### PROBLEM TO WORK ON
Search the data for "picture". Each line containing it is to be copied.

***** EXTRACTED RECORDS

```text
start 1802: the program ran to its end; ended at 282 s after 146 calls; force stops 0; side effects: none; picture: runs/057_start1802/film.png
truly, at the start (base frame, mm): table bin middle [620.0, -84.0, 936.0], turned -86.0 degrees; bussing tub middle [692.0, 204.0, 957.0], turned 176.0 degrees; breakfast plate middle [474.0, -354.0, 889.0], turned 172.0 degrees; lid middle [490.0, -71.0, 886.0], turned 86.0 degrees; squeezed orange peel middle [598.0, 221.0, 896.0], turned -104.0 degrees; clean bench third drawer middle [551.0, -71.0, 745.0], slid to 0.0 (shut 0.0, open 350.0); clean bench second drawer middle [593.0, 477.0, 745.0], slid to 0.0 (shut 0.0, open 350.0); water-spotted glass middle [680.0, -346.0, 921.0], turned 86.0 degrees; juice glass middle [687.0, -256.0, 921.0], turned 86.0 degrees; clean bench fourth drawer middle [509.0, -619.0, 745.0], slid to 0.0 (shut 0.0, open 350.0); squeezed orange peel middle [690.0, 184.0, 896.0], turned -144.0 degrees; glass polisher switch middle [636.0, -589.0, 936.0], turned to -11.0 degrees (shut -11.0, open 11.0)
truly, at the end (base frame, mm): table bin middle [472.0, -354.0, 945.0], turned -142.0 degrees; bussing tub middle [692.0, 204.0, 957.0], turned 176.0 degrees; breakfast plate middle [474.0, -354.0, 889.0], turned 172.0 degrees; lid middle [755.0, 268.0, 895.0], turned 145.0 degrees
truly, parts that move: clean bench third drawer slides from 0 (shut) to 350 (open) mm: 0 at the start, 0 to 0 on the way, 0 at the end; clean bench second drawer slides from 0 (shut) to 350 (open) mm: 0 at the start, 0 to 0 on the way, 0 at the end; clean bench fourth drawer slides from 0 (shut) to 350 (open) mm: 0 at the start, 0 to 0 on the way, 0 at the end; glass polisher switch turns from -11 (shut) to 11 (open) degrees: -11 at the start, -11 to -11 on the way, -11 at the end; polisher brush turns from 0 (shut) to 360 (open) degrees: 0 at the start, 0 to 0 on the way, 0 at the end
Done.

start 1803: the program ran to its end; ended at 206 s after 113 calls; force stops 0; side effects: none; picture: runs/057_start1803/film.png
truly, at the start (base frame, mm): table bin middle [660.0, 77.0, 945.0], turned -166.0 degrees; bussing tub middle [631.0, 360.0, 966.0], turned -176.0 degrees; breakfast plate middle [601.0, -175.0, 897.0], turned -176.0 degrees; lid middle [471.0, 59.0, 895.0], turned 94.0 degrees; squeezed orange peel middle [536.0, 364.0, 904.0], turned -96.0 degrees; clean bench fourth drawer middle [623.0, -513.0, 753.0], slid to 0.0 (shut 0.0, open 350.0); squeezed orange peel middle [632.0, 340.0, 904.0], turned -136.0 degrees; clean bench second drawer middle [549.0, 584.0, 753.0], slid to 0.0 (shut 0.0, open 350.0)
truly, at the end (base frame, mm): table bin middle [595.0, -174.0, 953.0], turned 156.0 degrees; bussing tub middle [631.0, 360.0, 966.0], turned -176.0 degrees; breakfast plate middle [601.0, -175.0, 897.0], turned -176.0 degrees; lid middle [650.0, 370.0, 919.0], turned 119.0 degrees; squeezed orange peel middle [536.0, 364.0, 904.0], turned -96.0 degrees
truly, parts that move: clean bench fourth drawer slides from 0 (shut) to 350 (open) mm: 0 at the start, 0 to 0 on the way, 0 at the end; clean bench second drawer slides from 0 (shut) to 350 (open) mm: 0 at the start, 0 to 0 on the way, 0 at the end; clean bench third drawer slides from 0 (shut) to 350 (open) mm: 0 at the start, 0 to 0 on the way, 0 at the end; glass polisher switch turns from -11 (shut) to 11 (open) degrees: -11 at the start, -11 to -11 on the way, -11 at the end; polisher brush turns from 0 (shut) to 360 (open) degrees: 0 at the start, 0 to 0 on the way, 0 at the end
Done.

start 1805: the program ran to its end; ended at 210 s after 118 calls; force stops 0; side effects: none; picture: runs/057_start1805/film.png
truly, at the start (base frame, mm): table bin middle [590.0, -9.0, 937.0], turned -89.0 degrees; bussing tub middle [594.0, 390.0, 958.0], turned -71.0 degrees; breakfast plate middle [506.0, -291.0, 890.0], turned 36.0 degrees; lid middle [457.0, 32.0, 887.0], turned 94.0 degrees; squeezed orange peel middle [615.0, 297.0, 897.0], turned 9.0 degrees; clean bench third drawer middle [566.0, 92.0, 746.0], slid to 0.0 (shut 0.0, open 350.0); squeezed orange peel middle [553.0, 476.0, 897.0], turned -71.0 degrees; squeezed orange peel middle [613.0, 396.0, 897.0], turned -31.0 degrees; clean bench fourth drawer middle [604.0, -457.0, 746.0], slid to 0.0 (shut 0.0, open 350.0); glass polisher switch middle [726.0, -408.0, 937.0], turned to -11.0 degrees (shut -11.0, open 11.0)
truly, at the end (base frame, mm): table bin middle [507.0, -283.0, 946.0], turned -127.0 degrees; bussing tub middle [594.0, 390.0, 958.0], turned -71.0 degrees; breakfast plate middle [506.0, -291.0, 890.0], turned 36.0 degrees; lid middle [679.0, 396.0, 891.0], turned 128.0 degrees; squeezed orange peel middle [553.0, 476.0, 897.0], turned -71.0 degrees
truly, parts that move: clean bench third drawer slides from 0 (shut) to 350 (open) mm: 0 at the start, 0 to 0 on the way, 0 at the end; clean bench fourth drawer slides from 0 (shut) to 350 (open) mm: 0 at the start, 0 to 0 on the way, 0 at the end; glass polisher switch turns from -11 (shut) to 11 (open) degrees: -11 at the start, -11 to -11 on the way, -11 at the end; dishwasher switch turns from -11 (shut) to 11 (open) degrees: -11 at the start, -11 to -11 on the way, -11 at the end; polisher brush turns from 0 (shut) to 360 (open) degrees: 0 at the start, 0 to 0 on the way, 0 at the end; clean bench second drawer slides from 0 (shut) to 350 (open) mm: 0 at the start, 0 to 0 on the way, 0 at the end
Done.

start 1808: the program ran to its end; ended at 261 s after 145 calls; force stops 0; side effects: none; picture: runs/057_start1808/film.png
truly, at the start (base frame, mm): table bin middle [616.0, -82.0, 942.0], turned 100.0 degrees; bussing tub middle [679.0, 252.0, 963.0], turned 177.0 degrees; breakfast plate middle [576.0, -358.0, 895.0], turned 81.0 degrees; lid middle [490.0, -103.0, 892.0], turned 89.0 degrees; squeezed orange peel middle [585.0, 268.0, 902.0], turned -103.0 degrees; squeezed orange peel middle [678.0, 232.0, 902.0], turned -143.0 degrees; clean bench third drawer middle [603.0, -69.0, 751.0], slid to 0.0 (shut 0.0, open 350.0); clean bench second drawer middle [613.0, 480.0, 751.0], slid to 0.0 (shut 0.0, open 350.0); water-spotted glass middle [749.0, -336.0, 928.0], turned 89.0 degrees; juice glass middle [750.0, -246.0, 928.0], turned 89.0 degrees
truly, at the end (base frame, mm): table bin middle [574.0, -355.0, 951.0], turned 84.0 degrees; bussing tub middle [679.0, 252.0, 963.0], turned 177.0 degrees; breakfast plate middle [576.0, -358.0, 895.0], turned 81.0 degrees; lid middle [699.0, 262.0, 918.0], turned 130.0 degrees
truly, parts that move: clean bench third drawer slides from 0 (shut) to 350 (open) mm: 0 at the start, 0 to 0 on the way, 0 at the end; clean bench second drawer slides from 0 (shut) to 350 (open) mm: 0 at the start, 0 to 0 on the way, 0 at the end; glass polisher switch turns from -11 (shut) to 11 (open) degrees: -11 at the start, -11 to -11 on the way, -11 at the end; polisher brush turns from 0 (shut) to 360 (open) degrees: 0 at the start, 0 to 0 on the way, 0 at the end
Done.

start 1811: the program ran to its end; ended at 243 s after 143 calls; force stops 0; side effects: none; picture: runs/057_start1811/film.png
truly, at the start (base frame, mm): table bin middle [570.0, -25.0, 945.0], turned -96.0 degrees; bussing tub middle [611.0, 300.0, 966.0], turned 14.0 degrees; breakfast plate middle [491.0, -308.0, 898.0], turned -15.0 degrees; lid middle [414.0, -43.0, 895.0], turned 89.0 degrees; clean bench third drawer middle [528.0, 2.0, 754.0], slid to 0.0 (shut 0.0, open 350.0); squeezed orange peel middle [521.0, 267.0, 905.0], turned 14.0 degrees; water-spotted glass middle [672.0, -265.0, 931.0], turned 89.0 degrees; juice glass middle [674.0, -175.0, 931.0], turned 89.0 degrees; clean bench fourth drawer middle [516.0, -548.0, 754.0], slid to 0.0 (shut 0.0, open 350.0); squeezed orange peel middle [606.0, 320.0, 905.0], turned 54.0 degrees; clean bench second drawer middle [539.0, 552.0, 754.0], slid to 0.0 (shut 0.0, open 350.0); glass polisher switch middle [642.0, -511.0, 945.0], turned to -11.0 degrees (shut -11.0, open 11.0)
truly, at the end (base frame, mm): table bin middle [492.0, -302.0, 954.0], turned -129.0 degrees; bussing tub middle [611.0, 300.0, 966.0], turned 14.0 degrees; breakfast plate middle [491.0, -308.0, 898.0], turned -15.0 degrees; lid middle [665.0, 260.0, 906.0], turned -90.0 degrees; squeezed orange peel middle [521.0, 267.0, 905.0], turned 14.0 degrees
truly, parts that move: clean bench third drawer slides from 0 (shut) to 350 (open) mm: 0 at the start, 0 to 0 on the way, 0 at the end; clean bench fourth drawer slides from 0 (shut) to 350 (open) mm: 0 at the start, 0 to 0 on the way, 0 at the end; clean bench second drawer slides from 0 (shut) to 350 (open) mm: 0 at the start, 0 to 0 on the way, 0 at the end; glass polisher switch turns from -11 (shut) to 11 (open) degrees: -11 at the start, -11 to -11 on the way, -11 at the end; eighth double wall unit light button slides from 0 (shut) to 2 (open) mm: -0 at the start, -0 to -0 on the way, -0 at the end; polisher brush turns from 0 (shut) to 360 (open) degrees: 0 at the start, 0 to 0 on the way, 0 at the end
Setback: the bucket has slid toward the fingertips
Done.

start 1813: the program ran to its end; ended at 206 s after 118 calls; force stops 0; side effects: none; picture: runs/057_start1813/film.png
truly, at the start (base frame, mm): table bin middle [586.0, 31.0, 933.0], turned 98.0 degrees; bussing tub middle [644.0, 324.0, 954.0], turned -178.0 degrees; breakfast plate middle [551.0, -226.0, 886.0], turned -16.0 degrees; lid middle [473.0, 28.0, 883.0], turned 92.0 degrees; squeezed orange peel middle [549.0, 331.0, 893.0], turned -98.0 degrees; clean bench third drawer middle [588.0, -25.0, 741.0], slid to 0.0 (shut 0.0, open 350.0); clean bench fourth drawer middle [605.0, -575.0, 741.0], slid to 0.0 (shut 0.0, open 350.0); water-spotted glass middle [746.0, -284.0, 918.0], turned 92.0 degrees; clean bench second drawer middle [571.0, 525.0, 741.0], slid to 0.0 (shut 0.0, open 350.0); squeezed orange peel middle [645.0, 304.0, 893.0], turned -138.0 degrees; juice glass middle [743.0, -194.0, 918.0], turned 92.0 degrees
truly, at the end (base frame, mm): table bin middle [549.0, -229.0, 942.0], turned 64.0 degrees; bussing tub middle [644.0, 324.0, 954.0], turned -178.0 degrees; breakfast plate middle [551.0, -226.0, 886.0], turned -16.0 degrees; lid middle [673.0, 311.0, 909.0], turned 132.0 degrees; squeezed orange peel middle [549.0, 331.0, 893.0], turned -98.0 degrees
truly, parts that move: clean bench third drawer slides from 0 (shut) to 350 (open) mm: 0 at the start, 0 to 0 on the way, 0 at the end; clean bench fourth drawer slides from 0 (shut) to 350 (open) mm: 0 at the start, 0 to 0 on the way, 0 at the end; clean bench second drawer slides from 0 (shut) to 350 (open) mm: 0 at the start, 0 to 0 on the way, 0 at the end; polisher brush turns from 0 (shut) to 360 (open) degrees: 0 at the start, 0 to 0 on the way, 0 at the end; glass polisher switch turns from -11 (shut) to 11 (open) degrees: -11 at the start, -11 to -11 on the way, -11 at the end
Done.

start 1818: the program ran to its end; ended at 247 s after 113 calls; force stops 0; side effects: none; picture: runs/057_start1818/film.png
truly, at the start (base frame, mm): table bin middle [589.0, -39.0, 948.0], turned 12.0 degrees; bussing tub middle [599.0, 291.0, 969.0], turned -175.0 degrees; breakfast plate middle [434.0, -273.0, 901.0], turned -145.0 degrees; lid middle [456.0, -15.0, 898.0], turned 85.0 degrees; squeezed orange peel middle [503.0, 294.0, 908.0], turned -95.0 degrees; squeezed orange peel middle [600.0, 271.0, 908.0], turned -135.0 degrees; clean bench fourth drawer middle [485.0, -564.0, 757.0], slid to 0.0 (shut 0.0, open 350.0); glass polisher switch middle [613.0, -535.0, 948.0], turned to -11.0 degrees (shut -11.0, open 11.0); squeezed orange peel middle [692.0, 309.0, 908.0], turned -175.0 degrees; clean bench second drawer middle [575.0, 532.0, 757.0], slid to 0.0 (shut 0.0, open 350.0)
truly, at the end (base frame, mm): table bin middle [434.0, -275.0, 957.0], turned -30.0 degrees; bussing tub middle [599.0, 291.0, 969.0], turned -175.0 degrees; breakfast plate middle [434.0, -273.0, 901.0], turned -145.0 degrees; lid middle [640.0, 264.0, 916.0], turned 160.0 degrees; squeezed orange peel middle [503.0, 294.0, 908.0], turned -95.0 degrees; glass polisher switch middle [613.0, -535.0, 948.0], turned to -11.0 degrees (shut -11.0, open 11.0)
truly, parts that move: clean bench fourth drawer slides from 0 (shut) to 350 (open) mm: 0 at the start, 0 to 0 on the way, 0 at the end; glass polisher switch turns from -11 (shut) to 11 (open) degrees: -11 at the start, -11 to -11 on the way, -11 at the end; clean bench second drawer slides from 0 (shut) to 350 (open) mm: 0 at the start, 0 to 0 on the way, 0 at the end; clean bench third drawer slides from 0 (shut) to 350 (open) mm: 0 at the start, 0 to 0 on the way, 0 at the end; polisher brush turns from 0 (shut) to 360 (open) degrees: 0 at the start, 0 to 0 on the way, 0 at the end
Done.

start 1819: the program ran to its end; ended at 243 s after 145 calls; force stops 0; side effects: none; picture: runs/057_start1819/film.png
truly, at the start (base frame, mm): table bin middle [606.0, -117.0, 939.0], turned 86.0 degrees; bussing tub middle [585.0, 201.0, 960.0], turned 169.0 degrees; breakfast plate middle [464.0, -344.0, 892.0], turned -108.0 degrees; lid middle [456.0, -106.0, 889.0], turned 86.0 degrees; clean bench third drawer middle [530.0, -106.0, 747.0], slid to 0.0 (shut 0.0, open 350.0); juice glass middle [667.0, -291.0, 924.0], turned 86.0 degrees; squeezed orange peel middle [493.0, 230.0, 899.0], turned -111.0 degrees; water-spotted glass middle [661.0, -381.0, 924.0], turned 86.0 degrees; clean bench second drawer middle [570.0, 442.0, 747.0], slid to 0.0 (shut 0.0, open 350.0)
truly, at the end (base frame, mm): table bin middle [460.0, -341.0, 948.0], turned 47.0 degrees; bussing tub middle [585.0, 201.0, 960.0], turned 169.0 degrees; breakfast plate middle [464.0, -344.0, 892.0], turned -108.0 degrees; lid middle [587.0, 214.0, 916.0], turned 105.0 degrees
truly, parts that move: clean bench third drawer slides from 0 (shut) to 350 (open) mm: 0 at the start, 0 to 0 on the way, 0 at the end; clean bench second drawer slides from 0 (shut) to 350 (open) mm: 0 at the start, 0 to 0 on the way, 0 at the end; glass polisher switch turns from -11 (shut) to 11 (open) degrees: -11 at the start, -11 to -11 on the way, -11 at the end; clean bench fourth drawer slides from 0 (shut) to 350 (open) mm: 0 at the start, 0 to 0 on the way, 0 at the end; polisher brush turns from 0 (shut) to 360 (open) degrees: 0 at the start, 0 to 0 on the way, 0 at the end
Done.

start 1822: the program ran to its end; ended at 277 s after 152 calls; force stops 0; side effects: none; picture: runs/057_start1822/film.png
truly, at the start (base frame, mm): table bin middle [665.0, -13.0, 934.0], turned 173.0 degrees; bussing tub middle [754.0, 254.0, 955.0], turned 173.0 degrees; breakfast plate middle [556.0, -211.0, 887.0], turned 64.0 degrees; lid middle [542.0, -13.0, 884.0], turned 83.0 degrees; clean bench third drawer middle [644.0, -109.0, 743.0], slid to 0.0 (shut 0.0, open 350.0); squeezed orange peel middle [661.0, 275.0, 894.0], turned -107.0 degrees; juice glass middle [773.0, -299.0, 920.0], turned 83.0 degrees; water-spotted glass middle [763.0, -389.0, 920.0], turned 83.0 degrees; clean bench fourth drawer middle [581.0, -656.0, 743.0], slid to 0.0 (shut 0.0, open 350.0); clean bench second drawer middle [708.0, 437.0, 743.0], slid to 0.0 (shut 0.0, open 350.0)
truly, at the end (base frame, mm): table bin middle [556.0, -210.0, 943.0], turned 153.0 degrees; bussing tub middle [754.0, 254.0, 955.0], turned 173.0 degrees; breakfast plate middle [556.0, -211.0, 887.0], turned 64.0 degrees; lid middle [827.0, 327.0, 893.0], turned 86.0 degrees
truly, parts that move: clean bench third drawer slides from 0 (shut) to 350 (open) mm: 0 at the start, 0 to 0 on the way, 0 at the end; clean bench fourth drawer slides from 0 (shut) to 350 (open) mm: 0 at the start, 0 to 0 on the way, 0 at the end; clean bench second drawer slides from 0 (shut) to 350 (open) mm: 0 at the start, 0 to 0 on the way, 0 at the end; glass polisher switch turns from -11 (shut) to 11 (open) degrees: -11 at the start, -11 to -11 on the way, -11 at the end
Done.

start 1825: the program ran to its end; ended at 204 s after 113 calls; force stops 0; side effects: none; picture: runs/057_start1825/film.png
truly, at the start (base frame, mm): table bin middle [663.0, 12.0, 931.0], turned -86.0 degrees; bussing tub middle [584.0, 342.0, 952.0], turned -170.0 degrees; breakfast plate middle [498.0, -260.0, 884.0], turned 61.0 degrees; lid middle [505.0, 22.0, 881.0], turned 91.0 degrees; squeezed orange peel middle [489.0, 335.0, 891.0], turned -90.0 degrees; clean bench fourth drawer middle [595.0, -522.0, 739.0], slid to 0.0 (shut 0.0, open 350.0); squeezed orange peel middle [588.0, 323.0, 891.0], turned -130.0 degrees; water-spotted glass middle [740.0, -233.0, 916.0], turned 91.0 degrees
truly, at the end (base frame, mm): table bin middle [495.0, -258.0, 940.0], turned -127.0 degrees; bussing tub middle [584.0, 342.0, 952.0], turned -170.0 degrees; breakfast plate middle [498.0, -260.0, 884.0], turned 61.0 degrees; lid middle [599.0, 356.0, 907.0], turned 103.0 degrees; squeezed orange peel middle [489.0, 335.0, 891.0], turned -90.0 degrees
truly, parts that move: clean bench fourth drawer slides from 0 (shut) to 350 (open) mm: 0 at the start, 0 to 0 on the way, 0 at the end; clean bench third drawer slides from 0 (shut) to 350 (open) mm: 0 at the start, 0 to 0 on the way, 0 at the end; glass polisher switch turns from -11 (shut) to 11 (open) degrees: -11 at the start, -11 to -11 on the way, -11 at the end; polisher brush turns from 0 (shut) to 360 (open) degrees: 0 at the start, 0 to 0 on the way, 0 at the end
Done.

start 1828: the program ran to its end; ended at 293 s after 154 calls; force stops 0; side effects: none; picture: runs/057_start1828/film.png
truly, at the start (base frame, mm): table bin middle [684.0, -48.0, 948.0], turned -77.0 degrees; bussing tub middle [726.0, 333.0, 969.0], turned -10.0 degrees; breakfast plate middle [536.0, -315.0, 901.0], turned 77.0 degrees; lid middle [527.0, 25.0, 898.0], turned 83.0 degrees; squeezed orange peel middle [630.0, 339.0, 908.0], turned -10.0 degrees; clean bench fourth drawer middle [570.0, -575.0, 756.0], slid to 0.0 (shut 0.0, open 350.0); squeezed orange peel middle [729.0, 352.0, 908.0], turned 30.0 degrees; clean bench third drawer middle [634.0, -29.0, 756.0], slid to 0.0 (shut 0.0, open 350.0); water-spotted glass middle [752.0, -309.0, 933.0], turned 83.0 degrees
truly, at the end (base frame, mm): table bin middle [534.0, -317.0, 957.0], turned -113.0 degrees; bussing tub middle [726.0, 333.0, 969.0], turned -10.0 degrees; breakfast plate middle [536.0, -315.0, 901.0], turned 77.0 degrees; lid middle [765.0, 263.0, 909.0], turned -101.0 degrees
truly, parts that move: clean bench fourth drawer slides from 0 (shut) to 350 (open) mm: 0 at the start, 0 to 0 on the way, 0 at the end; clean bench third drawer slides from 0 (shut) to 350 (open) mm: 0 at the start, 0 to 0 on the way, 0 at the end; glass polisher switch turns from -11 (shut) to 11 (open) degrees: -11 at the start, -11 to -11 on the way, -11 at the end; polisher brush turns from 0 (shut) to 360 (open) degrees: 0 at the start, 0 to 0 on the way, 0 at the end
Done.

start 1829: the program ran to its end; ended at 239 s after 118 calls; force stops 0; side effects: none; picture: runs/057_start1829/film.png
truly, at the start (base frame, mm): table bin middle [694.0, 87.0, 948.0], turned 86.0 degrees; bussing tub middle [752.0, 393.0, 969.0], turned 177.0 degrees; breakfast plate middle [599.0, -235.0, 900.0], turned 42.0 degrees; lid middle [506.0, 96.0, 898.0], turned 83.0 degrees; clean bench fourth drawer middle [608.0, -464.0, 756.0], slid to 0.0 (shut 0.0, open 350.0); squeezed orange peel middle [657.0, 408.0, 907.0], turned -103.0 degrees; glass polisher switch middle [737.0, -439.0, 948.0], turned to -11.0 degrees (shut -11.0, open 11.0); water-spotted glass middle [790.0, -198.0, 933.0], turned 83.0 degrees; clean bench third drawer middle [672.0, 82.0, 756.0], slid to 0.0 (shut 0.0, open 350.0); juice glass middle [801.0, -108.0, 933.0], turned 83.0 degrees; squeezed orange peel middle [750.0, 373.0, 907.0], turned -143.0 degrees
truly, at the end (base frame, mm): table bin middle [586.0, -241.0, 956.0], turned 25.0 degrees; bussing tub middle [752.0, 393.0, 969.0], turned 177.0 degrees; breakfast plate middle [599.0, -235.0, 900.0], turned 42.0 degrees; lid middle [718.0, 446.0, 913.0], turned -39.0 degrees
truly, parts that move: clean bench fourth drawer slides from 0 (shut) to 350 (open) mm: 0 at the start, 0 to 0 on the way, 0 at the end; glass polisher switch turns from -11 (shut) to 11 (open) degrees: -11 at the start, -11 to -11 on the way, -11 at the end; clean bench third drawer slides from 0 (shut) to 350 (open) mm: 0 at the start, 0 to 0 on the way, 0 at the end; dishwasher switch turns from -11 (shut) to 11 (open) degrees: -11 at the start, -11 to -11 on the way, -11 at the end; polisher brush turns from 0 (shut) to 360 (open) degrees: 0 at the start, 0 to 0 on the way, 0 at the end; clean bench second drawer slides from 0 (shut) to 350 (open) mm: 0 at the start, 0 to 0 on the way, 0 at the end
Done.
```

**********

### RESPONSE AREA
start 1802: the program ran to its end; ended at 282 s after 146 calls; force stops 0; side effects: none; picture: runs/057_start1802/film.png
start 1803: the program ran to its end; ended at 206 s after 113 calls; force stops 0; side effects: none; picture: runs/057_start1803/film.png
start 1805: the program ran to its end; ended at 210 s after 118 calls; force stops 0; side effects: none; picture: runs/057_start1805/film.png
start 1808: the program ran to its end; ended at 261 s after 145 calls; force stops 0; side effects: none; picture: runs/057_start1808/film.png
start 1811: the program ran to its end; ended at 243 s after 143 calls; force stops 0; side effects: none; picture: runs/057_start1811/film.png
start 1813: the program ran to its end; ended at 206 s after 118 calls; force stops 0; side effects: none; picture: runs/057_start1813/film.png
start 1818: the program ran to its end; ended at 247 s after 113 calls; force stops 0; side effects: none; picture: runs/057_start1818/film.png
start 1819: the program ran to its end; ended at 243 s after 145 calls; force stops 0; side effects: none; picture: runs/057_start1819/film.png
start 1822: the program ran to its end; ended at 277 s after 152 calls; force stops 0; side effects: none; picture: runs/057_start1822/film.png
start 1825: the program ran to its end; ended at 204 s after 113 calls; force stops 0; side effects: none; picture: runs/057_start1825/film.png
start 1828: the program ran to its end; ended at 293 s after 154 calls; force stops 0; side effects: none; picture: runs/057_start1828/film.png
start 1829: the program ran to its end; ended at 239 s after 118 calls; force stops 0; side effects: none; picture: runs/057_start1829/film.png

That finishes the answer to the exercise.